Wet gas is produced from the Xujiahe Formation in the Central Sichuan Basin, along with a small proportion of condensate oil. The gas humidity is above 5% (Fig. 1), suggesting that the wet gas cracking stage has not yet been reached. The iC₄/nC₄ and iC₅/nC₅ ratios increase gradually as the maturity increases. In general, the Xujiahe Formation in the Central Sichuan Basin shares the similar variation trend of the iC₄/nC₄ ratio with the Mississippian Basin. Why the iC₄/nC₄ and iC₅/nC₅ ratios increase as the maturity increases? The possible reason is that the branched chain alkane requires more energy to break from kerogen than the straight chain alkane. When the maturity is relatively high but the wet gas cracking stage has not yet been reached, relatively more iso-alkanes would be generated. Thus, the data used in this study is from the coal-derived wet gas with no large-scale migration and trapped in the primary gas reservoir. In addition, the wet gas has not yet cracked, and the butane and pentane in natural gas originate mainly from the cracking of kerogen. Therefore, it is reliable to use the iC₄/nC₄ and iC₅/nC₅ ratios as the index for determining the maturity of the coal-derived gas, which is applicable to the coal-derived gas with the humidity coefficient of above 5% and no long-term migration and other coal-derived gas basins.

The iC₄/nC₄ and iC₅/nC₅ ratios in the natural gas are influenced by a variety of factors, such as the source type, maturity, migration, and biodegradation or oxidation. These factors, theoretically, may reflect many geological phenomena. However, they also have multiple explanations, which have limited their application for a long period of time. Thus, it is necessary to determine the variation law of these ratios with maturity during the generation of the natural gas. The variation law of the iC₄/nC₄ and iC₅/nC₅ ratios, in combination with the geological setting, may provide the solution to many geological issues. For example, these ratios can be used to roughly tell the maturity of the source rock in the primary gas reservoir. If the maturity of the source rock is known, it is possible to use these ratios to reveal the migration and accumulation process of the natural gas and, in the absence of large-scale migration, the variation of these ratios may reflect the occurrence of biodegradation and oxidization.

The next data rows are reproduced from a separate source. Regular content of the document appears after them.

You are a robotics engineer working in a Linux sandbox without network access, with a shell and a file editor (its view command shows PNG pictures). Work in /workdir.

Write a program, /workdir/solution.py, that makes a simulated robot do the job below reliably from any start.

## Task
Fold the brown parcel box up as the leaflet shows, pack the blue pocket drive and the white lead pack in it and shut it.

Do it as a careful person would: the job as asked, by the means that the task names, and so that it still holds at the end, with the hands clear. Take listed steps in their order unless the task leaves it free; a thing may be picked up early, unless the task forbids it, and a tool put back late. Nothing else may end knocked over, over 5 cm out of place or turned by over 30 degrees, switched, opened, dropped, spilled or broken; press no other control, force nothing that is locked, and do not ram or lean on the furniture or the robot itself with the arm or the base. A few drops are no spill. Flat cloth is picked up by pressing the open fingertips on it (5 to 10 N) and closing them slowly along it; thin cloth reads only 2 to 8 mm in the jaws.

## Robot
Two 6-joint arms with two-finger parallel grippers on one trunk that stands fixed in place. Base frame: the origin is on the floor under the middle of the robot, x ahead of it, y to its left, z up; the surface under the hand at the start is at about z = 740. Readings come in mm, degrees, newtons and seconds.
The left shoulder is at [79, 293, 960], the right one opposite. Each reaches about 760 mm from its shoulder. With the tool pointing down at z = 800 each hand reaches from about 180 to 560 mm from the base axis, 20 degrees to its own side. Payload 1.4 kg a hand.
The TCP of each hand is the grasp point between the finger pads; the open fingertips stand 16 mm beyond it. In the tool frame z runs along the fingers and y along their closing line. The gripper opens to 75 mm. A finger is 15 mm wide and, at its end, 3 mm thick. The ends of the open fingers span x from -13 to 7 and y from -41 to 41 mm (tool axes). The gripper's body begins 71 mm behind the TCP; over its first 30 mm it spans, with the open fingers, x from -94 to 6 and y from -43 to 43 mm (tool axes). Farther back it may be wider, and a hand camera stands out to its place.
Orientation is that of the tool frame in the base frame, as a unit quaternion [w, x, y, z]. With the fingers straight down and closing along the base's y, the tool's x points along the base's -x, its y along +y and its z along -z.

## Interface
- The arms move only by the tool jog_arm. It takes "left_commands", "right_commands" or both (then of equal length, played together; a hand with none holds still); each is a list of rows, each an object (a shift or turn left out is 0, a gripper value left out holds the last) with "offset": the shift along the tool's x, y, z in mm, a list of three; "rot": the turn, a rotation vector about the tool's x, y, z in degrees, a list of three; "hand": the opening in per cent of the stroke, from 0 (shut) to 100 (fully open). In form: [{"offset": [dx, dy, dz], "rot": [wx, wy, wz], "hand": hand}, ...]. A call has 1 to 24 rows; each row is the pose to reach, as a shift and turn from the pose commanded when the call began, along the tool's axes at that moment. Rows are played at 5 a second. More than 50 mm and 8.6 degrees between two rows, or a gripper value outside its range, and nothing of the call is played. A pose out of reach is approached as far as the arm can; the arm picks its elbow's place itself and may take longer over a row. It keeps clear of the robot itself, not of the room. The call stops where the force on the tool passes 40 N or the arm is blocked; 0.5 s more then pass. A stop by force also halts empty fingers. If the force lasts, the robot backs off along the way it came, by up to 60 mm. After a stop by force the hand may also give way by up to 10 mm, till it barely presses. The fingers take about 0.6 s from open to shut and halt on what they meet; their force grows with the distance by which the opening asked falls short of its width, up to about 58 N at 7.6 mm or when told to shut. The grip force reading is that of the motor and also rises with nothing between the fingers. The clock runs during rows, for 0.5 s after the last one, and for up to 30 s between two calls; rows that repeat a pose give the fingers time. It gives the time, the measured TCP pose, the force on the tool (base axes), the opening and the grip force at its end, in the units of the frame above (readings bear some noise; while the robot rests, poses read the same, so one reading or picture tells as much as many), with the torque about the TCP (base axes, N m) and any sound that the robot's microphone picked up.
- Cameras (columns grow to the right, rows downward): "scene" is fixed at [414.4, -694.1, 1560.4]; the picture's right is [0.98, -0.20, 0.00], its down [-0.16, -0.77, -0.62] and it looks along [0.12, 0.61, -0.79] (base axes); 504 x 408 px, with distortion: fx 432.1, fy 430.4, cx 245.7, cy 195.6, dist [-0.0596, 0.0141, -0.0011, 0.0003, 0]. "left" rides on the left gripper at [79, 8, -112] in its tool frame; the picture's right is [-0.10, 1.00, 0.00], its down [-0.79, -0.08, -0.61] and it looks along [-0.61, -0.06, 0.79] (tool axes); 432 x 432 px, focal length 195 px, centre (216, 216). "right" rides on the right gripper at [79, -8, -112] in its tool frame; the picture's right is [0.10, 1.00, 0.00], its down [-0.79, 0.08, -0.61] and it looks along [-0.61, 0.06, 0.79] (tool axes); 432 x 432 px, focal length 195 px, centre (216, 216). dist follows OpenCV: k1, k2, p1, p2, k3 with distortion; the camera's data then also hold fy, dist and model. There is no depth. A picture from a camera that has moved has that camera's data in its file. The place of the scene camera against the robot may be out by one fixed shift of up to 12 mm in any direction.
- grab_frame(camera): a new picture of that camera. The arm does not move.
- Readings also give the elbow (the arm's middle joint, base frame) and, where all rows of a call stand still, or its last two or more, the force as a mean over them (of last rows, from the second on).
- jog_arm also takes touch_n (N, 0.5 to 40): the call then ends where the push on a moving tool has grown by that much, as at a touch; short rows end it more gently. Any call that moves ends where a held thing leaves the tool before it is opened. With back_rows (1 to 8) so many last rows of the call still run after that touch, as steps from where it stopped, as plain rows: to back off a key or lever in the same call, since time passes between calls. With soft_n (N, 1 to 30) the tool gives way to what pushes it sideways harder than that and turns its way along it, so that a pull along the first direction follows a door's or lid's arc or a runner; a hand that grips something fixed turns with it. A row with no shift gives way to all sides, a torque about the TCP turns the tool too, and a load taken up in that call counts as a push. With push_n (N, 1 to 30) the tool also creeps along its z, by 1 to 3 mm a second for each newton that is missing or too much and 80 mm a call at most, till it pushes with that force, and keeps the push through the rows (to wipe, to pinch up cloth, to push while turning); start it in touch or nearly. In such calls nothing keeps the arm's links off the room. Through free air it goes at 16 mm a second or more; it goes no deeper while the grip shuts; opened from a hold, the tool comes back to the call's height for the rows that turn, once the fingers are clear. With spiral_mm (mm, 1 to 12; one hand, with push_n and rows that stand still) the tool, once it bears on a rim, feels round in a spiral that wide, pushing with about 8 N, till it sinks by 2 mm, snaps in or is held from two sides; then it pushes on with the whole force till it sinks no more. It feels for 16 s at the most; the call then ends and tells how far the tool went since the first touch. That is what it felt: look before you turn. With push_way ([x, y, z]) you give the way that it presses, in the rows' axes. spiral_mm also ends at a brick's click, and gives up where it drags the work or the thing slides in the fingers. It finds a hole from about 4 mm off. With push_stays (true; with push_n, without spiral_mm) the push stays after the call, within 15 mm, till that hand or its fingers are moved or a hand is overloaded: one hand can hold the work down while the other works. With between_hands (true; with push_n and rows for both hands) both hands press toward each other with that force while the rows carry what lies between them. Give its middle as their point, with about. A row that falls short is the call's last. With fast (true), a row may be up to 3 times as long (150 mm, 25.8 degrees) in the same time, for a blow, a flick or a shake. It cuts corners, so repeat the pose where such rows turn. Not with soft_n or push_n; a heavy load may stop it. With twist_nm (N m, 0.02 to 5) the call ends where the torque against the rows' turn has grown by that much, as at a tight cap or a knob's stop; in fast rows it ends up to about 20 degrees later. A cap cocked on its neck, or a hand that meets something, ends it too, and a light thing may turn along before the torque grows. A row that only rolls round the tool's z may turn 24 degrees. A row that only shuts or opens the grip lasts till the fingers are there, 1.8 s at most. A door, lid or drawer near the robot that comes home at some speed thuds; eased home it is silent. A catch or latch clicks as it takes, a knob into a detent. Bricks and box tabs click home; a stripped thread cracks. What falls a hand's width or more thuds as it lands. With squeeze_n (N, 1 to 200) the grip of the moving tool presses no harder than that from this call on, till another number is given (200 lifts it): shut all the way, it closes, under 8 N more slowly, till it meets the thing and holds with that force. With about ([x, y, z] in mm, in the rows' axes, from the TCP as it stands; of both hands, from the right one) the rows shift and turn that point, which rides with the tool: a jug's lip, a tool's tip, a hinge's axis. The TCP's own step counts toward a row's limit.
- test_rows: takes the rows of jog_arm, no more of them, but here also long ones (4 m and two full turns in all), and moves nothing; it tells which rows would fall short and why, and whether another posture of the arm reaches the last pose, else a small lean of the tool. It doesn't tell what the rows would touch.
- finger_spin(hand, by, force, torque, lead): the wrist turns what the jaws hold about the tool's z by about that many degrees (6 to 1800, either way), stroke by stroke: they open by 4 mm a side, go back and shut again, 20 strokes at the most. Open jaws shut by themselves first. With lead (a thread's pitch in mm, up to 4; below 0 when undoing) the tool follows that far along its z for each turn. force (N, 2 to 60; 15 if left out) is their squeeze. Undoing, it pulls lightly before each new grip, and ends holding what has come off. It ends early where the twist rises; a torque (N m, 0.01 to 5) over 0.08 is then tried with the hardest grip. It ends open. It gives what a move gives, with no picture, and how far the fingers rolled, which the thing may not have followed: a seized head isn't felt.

The Xujiahe Formation gas in the Central Sichuan Basin is essentially thermal wet gas generated by the moderately mature coal-measure source rock that has not yet reached the cracking gas stage. With no large-scale migration and alteration, the gas accumulated to form the primary gas reservoir, which provides ideal geological conditions for studying the variation law of the iC₄/nC₄ and iC₅/nC₅ ratios of the coal-derived gas. There is a good positive correlation between the iC₄/nC₄ and iC₅/nC₅ ratios of the coal-derived gas. At the low-moderate mature stage, the gas humidity is less than 5%, and the iC₄/nC₄ and iC₅/nC₅ ratios of the coal-derived gas increase linearly as the gas dryness coefficient increases and the methane carbon isotope becomes heavier. In other words, these ratios increase as the maturity gets higher. As the maturity goes up, more iso-alkanes would be formed and the iC₄/nC₄ and iC₅/nC₅ ratios rise, since the branched chain alkane requires more energy to break from the kerogen than the straight chain alkane. This study reveals the variation law of the iC₄/nC₄ and iC₅/nC₅ ratios of the coal-derived gas with the thermal evolution degree, introduces a new regression equation for calculating the maturity index of the coal-derived gas, and provides an important reference for studying the geochemical features and accumulation of the coal-derived hydrocarbons.